Location meublée de tourisme : ce que change la loi Le Meur en 2026
La loi visant à réguler les meublés de tourisme (type Airbnb) produit ses effets en 2026 : abattement fiscal réduit, DPE obligatoire et pouvoirs renforcés des communes. Les conséquences pour les loueurs.
Adoptée fin 2024, la loi visant à renforcer les outils de régulation des meublés de tourisme — dite « loi Le Meur » — modifie en profondeur le cadre des locations de courte durée.
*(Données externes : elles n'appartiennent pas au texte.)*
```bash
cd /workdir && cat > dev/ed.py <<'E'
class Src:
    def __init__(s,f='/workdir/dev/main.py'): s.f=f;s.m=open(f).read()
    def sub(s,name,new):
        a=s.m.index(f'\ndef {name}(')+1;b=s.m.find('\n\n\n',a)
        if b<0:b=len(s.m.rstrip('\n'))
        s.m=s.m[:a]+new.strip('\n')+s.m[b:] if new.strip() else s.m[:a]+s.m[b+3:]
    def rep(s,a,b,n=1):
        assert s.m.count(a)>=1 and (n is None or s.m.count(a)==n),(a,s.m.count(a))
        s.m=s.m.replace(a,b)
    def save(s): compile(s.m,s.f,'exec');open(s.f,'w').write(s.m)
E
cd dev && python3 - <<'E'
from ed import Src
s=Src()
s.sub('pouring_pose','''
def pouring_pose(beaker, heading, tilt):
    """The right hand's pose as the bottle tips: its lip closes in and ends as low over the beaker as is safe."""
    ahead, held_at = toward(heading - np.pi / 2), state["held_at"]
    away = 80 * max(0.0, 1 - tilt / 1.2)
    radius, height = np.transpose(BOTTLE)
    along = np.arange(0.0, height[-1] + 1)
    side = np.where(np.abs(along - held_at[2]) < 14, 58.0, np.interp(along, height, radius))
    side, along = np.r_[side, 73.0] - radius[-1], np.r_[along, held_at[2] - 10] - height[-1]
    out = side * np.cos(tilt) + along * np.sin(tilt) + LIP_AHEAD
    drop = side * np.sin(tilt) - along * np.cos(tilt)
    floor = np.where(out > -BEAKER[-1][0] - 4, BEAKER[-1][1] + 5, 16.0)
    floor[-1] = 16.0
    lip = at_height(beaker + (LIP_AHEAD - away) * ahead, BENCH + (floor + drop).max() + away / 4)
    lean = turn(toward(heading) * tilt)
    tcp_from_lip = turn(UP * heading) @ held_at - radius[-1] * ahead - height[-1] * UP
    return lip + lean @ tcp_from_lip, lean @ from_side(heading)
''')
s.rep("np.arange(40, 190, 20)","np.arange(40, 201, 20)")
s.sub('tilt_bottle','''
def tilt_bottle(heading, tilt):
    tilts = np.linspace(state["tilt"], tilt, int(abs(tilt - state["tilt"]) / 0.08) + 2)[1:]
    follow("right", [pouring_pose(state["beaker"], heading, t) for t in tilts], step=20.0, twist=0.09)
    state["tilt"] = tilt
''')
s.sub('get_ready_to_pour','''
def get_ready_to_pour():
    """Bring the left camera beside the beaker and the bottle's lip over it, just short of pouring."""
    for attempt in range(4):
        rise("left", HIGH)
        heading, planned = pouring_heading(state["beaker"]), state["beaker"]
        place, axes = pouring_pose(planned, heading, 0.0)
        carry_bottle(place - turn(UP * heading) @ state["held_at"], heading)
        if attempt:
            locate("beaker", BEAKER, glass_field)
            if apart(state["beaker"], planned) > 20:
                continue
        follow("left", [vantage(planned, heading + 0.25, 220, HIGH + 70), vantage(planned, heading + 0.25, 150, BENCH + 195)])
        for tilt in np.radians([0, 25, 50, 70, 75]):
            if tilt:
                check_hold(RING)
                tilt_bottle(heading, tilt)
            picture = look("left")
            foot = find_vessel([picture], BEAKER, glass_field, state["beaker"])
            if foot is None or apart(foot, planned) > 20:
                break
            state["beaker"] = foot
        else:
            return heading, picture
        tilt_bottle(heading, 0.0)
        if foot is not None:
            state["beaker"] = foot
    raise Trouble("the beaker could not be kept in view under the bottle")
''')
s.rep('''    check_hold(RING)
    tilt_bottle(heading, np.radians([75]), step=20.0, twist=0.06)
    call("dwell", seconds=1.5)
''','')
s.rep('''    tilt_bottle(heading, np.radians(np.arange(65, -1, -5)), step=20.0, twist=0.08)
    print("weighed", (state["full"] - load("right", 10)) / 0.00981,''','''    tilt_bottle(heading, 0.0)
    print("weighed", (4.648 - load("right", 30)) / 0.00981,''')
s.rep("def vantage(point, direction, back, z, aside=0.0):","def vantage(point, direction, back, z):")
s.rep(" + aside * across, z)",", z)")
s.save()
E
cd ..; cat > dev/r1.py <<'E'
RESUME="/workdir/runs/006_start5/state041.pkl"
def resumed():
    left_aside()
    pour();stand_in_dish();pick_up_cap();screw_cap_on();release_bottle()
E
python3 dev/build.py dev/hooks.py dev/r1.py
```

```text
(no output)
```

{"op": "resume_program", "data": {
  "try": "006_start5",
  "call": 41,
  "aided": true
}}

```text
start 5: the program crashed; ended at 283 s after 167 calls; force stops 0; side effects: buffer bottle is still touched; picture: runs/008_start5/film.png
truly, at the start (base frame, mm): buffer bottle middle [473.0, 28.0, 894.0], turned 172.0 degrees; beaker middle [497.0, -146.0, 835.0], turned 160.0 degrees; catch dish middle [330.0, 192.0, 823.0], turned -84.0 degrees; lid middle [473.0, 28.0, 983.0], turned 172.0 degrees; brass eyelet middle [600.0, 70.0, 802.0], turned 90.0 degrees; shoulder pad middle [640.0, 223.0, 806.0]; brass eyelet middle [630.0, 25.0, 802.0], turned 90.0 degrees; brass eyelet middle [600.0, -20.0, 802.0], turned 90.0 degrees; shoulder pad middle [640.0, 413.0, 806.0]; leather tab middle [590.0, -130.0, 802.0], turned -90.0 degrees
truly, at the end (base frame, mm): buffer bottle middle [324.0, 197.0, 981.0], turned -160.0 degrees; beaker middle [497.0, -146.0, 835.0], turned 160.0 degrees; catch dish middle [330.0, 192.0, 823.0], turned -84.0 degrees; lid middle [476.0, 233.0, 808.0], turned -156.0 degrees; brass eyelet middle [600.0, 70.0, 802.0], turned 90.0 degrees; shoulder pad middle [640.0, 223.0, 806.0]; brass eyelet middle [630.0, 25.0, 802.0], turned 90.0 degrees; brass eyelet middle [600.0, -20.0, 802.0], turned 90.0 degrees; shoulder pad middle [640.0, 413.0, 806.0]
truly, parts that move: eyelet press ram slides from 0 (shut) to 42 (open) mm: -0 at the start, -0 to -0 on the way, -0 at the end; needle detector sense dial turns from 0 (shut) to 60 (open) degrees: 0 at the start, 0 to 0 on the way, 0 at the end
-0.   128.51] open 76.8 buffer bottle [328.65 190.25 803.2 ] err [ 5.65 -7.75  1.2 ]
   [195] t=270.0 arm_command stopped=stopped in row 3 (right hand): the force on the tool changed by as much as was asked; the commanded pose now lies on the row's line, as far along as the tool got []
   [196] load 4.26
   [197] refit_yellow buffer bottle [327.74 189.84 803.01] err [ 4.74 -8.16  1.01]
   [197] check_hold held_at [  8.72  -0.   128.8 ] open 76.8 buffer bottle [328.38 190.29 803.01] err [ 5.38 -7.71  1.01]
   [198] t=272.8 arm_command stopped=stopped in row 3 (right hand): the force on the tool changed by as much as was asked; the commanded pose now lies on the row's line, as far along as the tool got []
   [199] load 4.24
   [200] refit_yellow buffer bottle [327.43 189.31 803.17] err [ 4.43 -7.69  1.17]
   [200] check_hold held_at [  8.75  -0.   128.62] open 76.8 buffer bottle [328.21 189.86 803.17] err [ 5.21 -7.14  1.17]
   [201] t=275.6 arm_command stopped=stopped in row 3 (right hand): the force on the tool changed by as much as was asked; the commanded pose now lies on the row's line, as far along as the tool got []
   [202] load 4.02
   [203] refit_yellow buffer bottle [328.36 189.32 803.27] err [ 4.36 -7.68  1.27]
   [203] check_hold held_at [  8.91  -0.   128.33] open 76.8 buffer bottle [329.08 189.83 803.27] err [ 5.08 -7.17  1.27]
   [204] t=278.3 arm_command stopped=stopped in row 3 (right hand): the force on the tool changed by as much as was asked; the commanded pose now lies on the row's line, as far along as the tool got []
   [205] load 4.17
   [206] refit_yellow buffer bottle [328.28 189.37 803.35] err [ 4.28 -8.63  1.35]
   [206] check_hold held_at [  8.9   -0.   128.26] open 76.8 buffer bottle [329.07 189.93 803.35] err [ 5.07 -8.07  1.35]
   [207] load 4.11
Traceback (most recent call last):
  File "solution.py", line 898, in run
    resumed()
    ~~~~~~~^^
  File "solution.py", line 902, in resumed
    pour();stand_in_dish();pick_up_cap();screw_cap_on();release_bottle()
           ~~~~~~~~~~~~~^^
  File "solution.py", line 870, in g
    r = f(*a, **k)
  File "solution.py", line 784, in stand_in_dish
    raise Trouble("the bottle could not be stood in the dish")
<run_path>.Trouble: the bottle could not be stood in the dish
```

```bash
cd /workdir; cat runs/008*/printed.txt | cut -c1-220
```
Ses effets se déploient pleinement en 2026.
Une fiscalité moins avantageuse
Le principal changement concerne le régime micro-BIC. L'abattement forfaitaire pour frais est revu à la baisse :
- Meublés de tourisme non classés : abattement ramené à 30 %, avec un plafond de recettes abaissé ;
- Meublés de tourisme classés : abattement réduit également, mais demeurant plus favorable que pour les non classés.
Cette réforme rapproche la fiscalité des meublés touristiques de celle de la location nue, longtemps jugée désavantagée.
Le DPE devient obligatoire
Les logements proposés en meublé de tourisme doivent désormais respecter des exigences de performance énergétique, à l'image des locations classiques. Les passoires thermiques sont progressivement exclues de ce marché, comme elles le sont déjà de la location de longue durée.
Des communes aux pouvoirs renforcés
- Possibilité d'abaisser le nombre maximal de nuitées pour une résidence principale ;
- Extension des zones où une autorisation de changement d'usage est exigée ;
- Renforcement de l'enregistrement obligatoire via un téléservice national.
Les loueurs doivent vérifier les règles propres à leur commune, qui peuvent être plus strictes. Le non-respect des obligations d'enregistrement expose à des amendes significatives. Avant de se lancer, mieux vaut consulter le service urbanisme de la mairie.